# Thread: which of the following are linear transformations?

1. ## which of the following are linear transformations?

http://img231.imageshack.us/img231/4...enshot1png.jpg
If anyone could explain how to do this, that would be amazing. I know that to be linear, a transform has to satisfy T(u + v) = T(u) + T(v) and T(ku) = kT(u), but i'm not sure how to apply it in all of these situations.

2. I'm pretty sure that D and F are linear, but i reallly don't know for sure how to prove it on paper.
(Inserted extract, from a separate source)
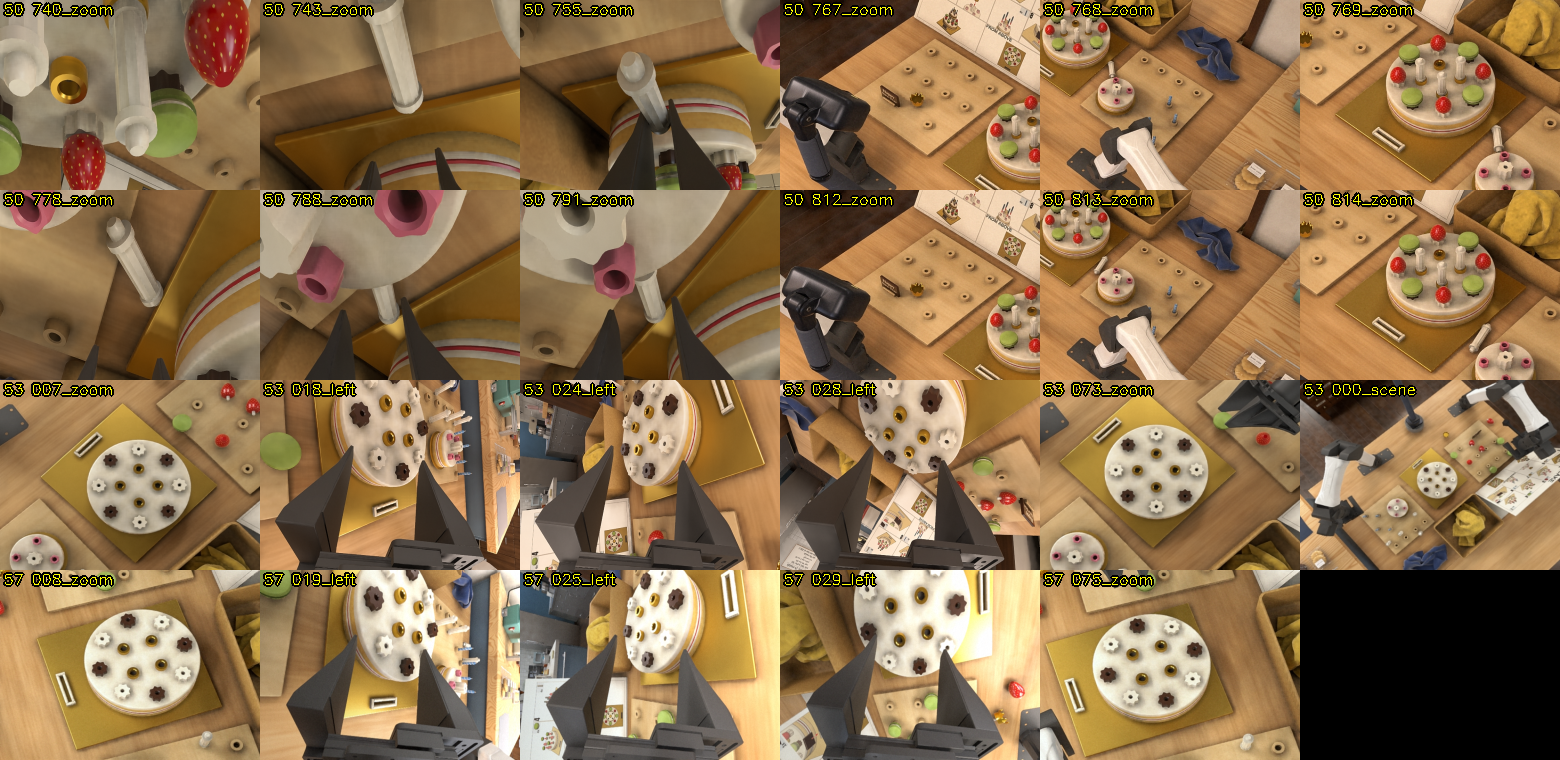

I'm not looking for answers here, just help on how to solve them.

3. A) What is $T(2A)$? What is $T(A)+T(A)$?

B) I am not sure what the $a$ represents. If it is supposed to be $A$, then
to show the required properties consider:

i) if $M$ is a given matrix and $T(A)=AM$, then $T(A+B)=(A+B)M$.We want to show this equals $T(A)+T(B)$. There is a certain property we can use to remove the parentheses...

ii) It has probably already been shown that scalars commute with matrices...

C) postponed while we consider

D) Note that the logic for B (or my interpretation of it) still holds if $T(A)=MA$.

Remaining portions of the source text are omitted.